O que se observou neste primeiro período foi que mesmo bispos conservadores foram pouco a pouco levados a apoiar seus colegas em confronto com os responsáveis pela repressão: o discurso da caserna contra membros do episcopado levou a que o espírito de corpo falasse mais alto. Governantes ou simples autoridades militares se arvoraram em professores de teologia, querendo ensinar à Igreja qual era sua missão, onde deveriam atuar e onde não deveriam estar. O episcopado reagiu. Os conflitos eram localizados, mas levavam a reações mais amplas.

O endurecimento do regime

O protesto crescente na sociedade civil contra o regime ditatorial levou os generais a endurecer: perceberam que só manteriam o poder pela força, calando a oposição. A 13 de dezembro de 1968, decretaram o Ato Institucional no. 5, que fechava o Congresso e suspendia as liberdades constitucionais. Daí por diante, a tortura, que já era utilizada contra prisioneiros políticos, mas esporadicamente, se tornou uma prática sistemática nos interrogatórios.

O número de prisões cresce enormemente, e começam a ocorrer casos de mortes sob tortura ou de desaparecimento. E assassinatos também: no caso da Igreja, começou com um auxiliar de D. Hélder, o padre Henrique Pereira Neto, que trabalhava com a juventude. Em dez anos (1968-1978), sete padres ou seminaristas foram assassinados. Houve inúmeras outras formas de repressão, sendo uma das mais comuns os ataques difamatórios e, muitas vezes, a imprensa se prestou a esta forma de ataque. Dez padres estrangeiros foram expulsos do país. Vinte e nove bispos foram atingidos de uma ou outra maneira. Nenhum deles chegou a ser levado à prisão, mas alguns tiveram suas casas invadidas ou metralhadas (caso de D. Hélder), documentos expropriados, um bispo foi seqüestrado (D. Adriano Hipólito). Casas e prédios pertencentes a entidades ligadas à Igreja foram invadidos, publicações foram apreendidas, às vezes na gráfica.
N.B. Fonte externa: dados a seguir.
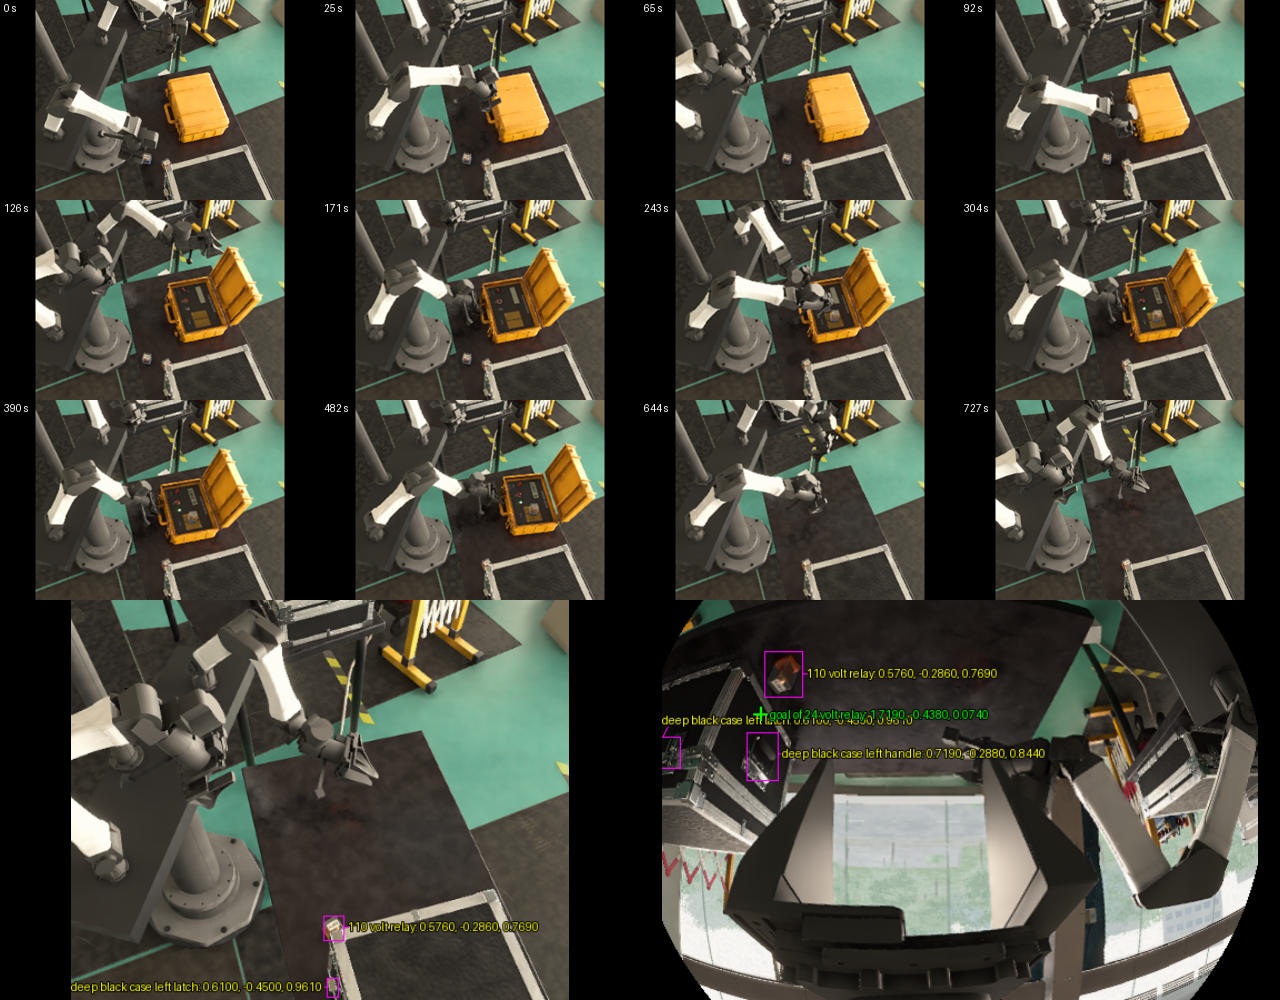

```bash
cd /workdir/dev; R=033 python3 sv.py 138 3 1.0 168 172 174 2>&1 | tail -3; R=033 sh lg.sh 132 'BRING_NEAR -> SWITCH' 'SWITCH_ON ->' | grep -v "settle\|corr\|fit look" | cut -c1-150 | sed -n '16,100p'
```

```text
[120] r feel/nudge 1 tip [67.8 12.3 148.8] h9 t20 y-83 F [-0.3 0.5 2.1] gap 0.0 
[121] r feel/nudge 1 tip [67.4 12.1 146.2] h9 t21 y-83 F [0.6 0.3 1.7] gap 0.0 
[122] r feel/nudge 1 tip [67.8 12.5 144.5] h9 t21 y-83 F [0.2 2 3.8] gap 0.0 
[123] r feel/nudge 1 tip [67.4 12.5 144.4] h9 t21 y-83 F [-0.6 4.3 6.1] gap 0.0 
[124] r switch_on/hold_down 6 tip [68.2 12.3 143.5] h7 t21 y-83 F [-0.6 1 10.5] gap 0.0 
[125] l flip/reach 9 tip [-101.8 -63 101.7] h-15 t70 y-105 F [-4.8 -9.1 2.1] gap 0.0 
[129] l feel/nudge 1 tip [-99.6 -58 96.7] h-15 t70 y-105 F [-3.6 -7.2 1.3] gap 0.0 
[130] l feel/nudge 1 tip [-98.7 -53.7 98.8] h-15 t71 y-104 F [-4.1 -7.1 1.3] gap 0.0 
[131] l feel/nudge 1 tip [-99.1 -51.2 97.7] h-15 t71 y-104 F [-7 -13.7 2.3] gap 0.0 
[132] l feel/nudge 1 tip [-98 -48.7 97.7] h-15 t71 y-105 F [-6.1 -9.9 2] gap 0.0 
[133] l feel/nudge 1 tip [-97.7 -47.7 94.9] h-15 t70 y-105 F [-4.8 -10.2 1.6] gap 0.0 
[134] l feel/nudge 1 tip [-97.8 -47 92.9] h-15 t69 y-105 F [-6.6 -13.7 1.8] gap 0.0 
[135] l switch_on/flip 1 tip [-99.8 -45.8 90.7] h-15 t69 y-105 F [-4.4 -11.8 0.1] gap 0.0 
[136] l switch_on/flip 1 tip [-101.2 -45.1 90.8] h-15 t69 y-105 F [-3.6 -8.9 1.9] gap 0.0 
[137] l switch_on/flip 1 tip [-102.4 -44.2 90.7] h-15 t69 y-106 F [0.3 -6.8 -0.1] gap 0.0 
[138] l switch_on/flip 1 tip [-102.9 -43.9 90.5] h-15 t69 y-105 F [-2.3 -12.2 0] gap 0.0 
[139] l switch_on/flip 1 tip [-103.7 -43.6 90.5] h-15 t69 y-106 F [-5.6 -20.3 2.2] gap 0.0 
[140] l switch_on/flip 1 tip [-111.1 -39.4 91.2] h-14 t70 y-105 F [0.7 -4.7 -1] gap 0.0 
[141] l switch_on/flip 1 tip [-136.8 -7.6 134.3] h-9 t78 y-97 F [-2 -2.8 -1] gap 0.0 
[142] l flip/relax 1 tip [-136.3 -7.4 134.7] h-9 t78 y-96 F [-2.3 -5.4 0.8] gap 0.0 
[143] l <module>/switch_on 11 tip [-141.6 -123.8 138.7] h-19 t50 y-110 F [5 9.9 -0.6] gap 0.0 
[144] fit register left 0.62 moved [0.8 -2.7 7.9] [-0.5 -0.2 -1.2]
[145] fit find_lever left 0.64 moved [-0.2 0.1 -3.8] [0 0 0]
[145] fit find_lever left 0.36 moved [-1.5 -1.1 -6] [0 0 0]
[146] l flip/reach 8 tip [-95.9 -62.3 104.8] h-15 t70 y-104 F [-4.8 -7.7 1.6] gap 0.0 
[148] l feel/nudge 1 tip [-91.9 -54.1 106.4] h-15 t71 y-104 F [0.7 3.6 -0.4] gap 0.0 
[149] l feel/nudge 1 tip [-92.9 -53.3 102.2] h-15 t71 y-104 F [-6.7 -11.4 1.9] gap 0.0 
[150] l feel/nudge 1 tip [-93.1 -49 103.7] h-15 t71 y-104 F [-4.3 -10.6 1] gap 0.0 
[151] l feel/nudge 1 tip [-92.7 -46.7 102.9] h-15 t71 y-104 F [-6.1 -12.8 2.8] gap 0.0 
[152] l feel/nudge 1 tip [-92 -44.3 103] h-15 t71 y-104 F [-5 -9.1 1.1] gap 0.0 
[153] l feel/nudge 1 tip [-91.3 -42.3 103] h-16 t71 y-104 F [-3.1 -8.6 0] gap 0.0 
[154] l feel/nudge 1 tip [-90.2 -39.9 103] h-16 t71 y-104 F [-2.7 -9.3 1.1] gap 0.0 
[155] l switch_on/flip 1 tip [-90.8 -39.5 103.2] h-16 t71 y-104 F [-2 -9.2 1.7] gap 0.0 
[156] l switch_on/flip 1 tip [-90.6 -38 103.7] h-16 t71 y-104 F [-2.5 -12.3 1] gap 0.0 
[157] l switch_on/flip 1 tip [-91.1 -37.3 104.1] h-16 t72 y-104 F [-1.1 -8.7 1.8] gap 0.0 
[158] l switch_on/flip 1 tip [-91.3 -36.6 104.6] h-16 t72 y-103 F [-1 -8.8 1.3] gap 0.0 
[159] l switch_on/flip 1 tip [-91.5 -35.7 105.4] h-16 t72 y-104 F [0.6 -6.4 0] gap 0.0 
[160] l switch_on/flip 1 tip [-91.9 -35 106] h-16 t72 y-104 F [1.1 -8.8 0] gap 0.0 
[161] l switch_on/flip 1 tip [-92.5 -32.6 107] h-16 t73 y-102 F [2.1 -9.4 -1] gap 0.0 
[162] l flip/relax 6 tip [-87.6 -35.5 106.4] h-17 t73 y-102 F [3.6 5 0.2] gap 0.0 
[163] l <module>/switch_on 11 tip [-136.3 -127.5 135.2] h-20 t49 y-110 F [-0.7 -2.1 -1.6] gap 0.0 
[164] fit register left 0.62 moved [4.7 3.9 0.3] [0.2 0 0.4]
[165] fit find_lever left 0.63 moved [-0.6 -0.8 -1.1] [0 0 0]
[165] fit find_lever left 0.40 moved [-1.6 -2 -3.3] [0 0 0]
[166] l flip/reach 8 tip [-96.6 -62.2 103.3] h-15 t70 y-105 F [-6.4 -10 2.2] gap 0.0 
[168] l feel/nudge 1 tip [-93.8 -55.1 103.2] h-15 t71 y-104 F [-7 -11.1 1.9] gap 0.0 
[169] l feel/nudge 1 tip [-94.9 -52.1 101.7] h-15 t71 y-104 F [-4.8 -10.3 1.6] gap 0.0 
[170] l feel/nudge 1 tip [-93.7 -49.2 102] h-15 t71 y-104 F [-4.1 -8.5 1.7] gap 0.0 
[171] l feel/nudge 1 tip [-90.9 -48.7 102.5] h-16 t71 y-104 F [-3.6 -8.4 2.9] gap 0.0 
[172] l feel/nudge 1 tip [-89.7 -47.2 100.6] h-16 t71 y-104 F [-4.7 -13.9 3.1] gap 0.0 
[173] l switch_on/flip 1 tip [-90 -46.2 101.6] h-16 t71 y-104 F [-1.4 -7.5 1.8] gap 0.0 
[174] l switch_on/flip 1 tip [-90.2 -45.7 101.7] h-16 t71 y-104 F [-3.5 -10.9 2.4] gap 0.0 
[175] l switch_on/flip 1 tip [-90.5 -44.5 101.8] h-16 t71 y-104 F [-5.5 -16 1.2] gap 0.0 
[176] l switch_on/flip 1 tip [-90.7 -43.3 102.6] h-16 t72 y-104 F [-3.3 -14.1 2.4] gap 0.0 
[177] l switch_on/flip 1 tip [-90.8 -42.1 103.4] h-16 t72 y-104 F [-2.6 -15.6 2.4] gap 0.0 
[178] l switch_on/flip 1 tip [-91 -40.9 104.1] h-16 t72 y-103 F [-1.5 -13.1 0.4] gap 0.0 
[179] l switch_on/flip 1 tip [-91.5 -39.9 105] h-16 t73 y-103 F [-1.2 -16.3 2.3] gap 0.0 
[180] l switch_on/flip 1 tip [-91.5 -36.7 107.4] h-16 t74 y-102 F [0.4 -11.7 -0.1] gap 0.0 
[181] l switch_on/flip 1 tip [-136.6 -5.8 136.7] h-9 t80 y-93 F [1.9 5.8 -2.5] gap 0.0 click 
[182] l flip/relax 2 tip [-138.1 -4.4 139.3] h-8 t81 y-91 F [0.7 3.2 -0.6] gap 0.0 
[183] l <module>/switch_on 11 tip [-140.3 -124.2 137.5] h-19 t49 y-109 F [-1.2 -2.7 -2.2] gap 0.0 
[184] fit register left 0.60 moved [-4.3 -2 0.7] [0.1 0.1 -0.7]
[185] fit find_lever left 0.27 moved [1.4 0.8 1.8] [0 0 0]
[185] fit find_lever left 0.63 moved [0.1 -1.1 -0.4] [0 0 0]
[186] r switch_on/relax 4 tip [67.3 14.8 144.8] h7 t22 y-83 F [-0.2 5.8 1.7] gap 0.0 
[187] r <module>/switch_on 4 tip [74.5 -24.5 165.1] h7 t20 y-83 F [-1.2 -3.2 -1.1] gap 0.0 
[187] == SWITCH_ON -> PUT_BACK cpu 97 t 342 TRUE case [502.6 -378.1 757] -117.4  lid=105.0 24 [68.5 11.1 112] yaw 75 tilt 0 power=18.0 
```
Em novembro de 1969, sete religiosos dominicanos são presos e torturados, por ligação com a organização revolucionária ALN (Ação Libertadora Nacional), dirigida por Carlos Marighella). Marighella é morto pela polícia dois dias depois. A mídia desencadeia ampla campanha contra “a Igreja terrorista”, “os padres comunistas”, os “traidores do Evangelho”. A Ordem dos Dominicanos, particularmente visada nestes ataques, no entanto, apoia seus membros. O caso tem ampla repercussão no exterior. Três meses depois, um dos frades, frei Tito de Alencar Lima, é novamente levado para interrogatório, na OBAN (Operação Bandeirantes) e barbaramente torturado. Depois de três dias, para interromper as torturas, frei Tito tenta o suicídio. É levado para um hospital militar e consegue se recuperar. Seu relato sobre estes dias acaba saindo da prisão e é publicado em muitos lugares no Brasil e no exterior[2]. Frei Tito foi solto junto com outros prisioneiros políticos quando do sequestro do embaixador suíço. Depois de passar pelo Chile, ele se estabelece na França onde, como seqüela psicológica das torturas, vem a se suicidar, em 1974. É considerado um mártir da Igreja.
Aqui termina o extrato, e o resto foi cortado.